Health Points: Tuesday
- Get ready, here comes a big surprise—obesity is in the news again! Yup, you can pretty much bank on obesity always being in the headlines. Today The Chicago Tribune reports obesity has been linked to female infertility. Judy Peres has more:
"That association is pretty well established," said Dr. Roger Lobo, a reproductive endocrinologist at Columbia University. Heavy women often don't ovulate normally because their hormones are out of whack. If they lose just 5 percent of their body weight, he said, "some will ovulate and even get pregnant with no further intervention."
- Looks like CDC is trying to set a precedent. According to the Associated Press the Centers for Disease Control and Prevention has completed a revamp of their employee fitness center and cafeteria. Mike Stobbe explains the organization is trying to become the optimal health model for government agencies:
The CDC also offers weight-management classes, healthy grocery shopping seminars, health assessments, walking programs and other activities.
The agency also has improved its cafeteria fare and expanded its salad bars. Three years ago, the CDC began bringing in produce vendors so employees could buy fresh fruits and vegetables. Now, the produce carts visit three CDC campuses and boast daily sales of $2,000 to $3,000.
- Now here’s some strange obesity news. A reports shows being overweight or obese can lower breast cancer risk in women prior to menopause. Will Dunham of Reuters reports on this unusual finding:
The researchers admitted they do not know why the extra pounds (kg) may protect premenopausal women from breast cancer, but noted obesity actually greatly boosts breast cancer risk after menopause, when the disease more often is diagnosed.
- Does spicy food increase metabolism? To be honest, I never assumed it does. Anahad O’Connor of The New York Times investigated, and believe it or not spicy food can actually give your metabolism a kick—coming soon, the hot-pepper diet! Here’s more from O’Connor:
One study by Canadian researchers this year looked at a group of adult men and found that those who were served hot sauce with appetizers before a meal went on to consume on average about 200 fewer calories at lunch and in later meals than their peers who did not have anything with capsaicin. The researchers suggested that capsaicin may work as an appetite suppressant. But take heed: spicy foods can also worsen symptoms of ulcers and heartburn.
- More bad news for smoking, according Emily Bazar of The Detroit Free Press many anti-tobacco groups are calling for a ban on smoking around children, even in private places; such as foster homes and cars. Is it a good idea? Or bordering on totalitarian? You decide:
At least six states and some counties prohibit foster parents from smoking when foster children are present, says Kathleen Dachille, director of the Legal Resource Center for Tobacco Regulation, Litigation & Advocacy at the University of Maryland School of Law. "There are times when it's appropriate to regulate what people can do in their home," she says. "The state is responsible for that child."

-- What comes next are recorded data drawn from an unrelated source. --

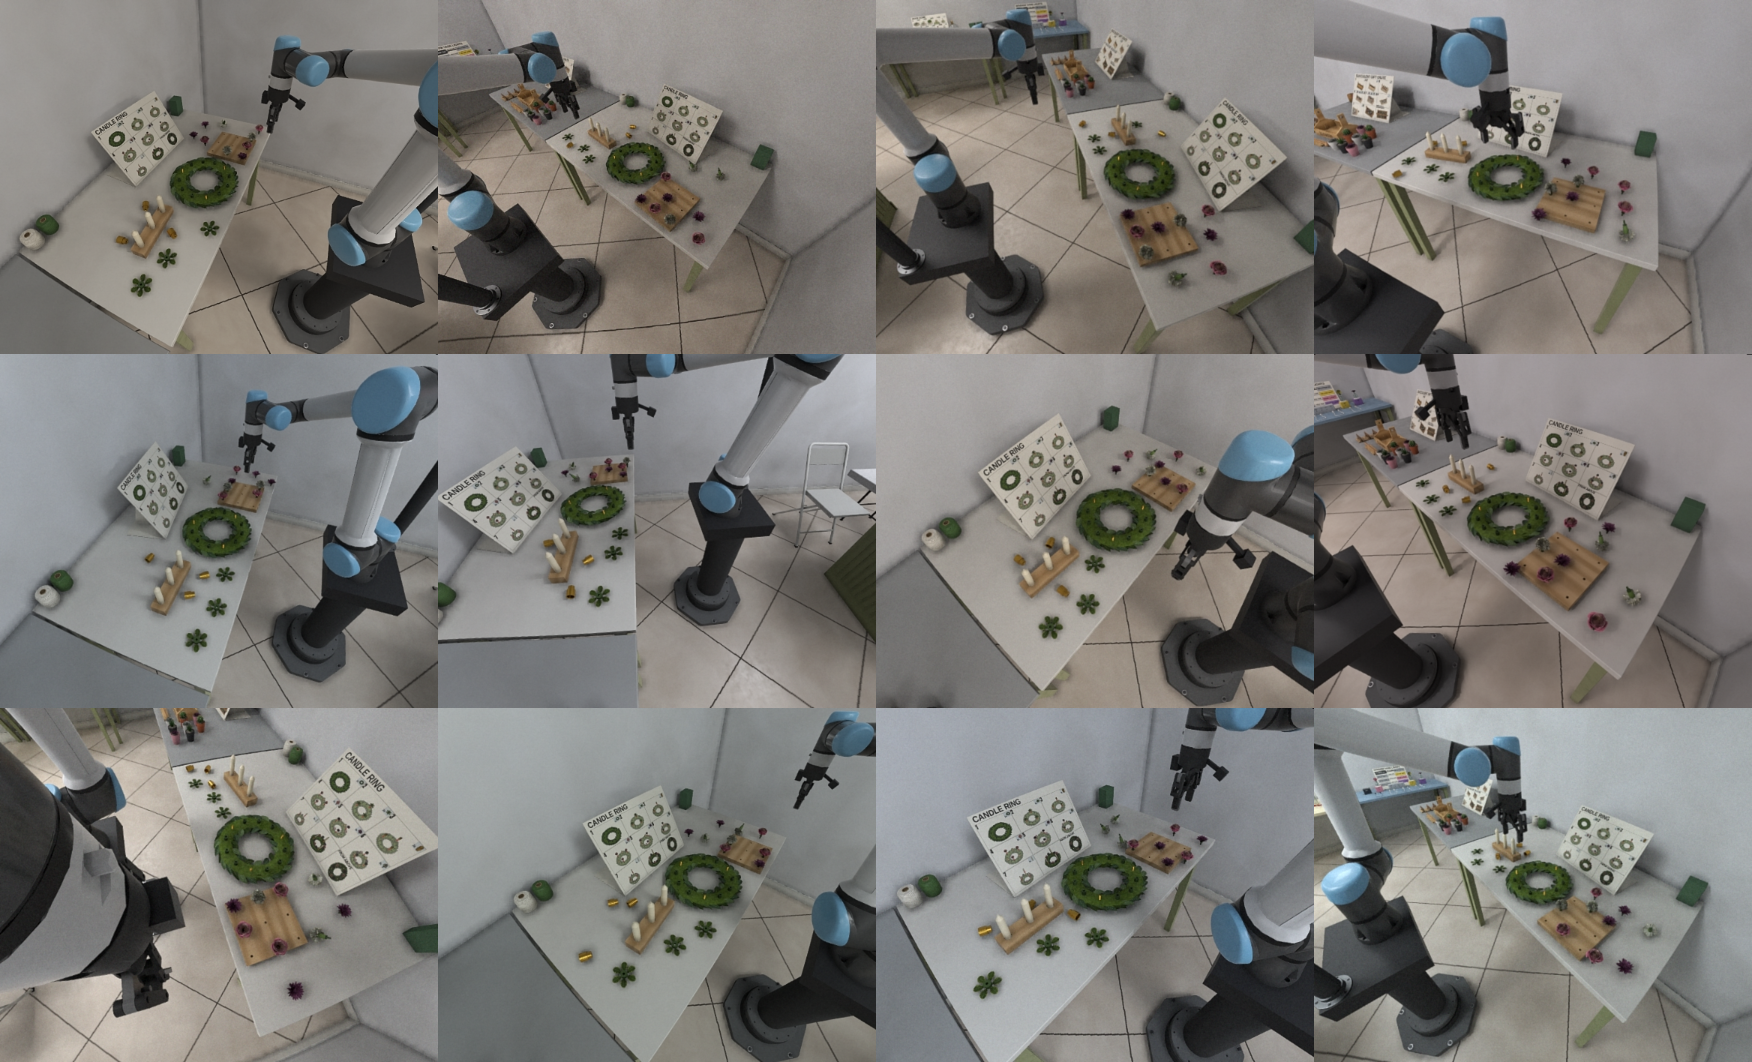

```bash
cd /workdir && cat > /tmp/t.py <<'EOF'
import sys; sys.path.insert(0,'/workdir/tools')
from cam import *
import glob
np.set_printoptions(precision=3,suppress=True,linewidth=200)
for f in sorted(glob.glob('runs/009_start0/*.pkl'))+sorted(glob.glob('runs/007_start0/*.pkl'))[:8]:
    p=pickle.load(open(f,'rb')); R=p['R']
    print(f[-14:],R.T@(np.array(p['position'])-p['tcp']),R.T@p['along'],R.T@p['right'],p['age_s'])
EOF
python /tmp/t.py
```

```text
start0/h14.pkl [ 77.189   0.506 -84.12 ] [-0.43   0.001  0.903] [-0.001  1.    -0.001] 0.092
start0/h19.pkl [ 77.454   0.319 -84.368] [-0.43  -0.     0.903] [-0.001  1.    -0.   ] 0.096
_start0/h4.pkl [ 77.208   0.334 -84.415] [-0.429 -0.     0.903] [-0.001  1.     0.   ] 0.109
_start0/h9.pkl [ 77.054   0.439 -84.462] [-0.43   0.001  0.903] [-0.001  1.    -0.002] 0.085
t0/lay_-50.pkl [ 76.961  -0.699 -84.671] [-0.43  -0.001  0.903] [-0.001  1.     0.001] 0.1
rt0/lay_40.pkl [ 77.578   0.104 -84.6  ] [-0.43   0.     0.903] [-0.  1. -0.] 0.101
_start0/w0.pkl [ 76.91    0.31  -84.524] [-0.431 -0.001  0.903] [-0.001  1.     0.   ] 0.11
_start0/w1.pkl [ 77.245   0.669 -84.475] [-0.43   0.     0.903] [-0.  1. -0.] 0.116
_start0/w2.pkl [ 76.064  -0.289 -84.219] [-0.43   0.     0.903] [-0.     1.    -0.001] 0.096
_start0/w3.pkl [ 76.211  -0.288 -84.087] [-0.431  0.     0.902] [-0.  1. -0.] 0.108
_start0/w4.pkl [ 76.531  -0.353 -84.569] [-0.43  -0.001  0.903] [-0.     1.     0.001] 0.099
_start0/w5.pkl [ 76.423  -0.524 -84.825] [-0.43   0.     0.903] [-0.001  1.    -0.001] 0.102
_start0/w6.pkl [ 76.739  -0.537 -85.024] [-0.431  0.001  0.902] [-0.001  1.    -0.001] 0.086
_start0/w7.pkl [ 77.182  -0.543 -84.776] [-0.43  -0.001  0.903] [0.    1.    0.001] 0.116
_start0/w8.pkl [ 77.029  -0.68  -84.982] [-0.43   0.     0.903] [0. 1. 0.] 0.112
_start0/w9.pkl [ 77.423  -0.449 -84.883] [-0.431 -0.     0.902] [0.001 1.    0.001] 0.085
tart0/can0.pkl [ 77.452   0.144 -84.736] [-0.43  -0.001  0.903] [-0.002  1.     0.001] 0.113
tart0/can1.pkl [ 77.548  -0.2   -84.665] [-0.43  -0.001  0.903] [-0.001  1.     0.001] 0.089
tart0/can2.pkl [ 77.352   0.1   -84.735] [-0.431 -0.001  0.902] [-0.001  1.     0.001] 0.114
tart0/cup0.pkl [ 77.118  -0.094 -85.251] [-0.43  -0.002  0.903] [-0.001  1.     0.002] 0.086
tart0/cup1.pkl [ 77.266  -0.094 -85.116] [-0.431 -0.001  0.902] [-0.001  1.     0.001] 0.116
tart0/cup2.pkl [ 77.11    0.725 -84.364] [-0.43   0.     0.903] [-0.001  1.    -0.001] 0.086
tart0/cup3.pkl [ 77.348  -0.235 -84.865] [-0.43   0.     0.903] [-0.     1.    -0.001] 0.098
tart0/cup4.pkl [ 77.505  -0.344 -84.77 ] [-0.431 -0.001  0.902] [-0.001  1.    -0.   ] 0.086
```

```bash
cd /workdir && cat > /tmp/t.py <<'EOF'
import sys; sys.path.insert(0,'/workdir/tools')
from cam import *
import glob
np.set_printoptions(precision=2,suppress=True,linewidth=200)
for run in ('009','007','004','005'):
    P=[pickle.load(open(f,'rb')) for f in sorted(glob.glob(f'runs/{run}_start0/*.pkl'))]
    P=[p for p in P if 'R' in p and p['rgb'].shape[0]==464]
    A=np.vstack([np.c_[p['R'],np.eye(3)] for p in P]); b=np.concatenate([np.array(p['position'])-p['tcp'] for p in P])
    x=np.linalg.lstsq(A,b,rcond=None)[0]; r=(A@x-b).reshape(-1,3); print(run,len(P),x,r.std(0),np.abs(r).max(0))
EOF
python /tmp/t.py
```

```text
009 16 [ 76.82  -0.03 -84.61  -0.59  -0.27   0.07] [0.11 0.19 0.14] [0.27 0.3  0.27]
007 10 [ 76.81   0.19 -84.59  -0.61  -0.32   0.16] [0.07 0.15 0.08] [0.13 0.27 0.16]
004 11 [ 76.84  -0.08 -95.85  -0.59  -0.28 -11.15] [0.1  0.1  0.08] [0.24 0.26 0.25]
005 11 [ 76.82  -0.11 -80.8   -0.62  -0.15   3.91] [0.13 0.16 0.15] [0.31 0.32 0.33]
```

- Vitamins, they’re certainly some strong medicine. Reuters is reporting that Vitamin E can people protect against cancer and heart disease. More reason to eat plenty of dark-leafy greens and nuts. More from the article:
Men with the highest levels of vitamin E in their blood were 18 percent less likely to die than those with the lowest levels, the researchers found. They also had a 21-percent lower risk of death from cancer, a 19-percent lower risk of dying from heart disease, and a 30-percent lower risk of death from other causes.
- Dan Vierria of The San Diego Union-Tribune explains the color of your favorite fruits and veggies corresponds to their health promoting effects:
Blues and purples: Keep memory sharp and reduce risk of several kinds of cancer, including prostate. Plums, eggplant, blueberries, blackberries, purple grapes (and raisins).
Greens: Protect bones, teeth and eyesight. Kiwi, spinach, broccoli, Romaine lettuce, Brussels sprouts, cabbage, honeydews.
- This shouldn’t be too surprising, more bad news about smoking. A new study determined merely “cutting back” on the number of cigarettes smoked does not lower a smoker’s risk of dieing prematurely. Robert Preidt of HealthDay News reports:
Reporting in the journal Tobacco Control, a team from the National Health Screening Service in Oslo found that limiting the daily amount of cigarettes may be useful as a temporary measure when a smoker is trying to quit, but kicking the habit is the only real way of reducing the risk of smoking-related health consequences and early death.